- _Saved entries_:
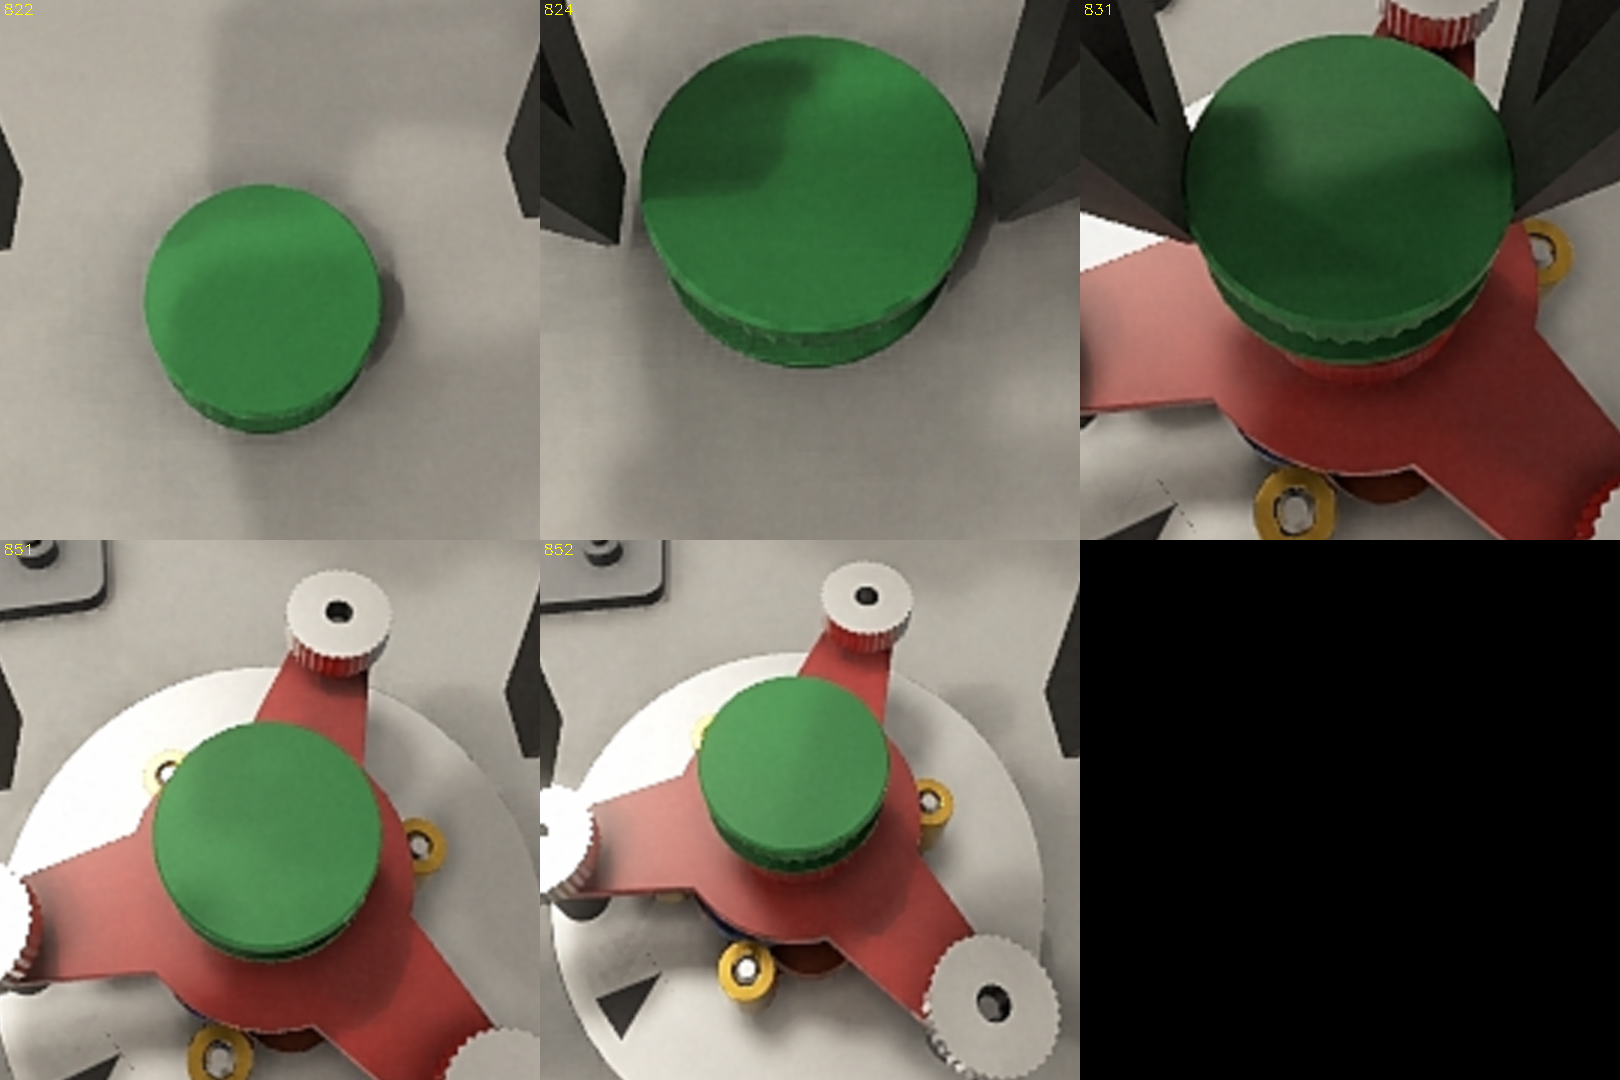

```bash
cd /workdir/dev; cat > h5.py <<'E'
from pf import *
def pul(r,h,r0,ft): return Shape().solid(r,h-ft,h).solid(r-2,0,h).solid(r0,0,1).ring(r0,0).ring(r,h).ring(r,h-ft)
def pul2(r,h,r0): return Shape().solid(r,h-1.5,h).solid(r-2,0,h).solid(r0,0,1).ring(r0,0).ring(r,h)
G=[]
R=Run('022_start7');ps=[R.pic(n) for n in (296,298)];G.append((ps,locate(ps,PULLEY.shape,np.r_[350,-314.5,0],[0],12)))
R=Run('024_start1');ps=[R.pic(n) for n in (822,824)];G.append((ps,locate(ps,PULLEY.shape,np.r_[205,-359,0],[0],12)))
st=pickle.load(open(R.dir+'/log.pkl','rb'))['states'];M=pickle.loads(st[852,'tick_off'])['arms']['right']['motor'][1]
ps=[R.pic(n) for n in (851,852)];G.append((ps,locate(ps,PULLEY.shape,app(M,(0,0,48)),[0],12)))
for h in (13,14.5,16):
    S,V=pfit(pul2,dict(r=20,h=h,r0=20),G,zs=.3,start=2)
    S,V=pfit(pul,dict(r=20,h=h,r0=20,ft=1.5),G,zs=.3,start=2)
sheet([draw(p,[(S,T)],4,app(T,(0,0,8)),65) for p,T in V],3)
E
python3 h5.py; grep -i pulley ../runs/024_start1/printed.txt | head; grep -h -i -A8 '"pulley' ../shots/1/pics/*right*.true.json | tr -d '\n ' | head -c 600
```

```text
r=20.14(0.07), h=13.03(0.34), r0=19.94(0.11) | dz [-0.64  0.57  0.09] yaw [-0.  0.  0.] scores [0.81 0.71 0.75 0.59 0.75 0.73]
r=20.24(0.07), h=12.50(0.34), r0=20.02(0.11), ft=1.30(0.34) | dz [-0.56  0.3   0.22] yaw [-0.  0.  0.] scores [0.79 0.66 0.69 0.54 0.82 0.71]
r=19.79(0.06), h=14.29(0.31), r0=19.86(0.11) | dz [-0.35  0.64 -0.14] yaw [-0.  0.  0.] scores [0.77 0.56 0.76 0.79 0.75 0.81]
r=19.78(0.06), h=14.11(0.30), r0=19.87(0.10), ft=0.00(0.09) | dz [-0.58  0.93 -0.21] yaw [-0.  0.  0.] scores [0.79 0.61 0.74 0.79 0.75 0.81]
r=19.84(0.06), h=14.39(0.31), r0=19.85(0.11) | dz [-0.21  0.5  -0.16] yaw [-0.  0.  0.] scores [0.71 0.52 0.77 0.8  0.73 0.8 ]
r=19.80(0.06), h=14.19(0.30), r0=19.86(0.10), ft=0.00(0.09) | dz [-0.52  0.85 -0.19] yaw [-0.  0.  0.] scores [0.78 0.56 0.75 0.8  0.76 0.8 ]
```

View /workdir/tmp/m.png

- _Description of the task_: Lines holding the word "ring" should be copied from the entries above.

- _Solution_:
def pul(r,h,r0,ft): return Shape().solid(r,h-ft,h).solid(r-2,0,h).solid(r0,0,1).ring(r0,0).ring(r,h).ring(r,h-ft)
def pul2(r,h,r0): return Shape().solid(r,h-1.5,h).solid(r-2,0,h).solid(r0,0,1).ring(r0,0).ring(r,h)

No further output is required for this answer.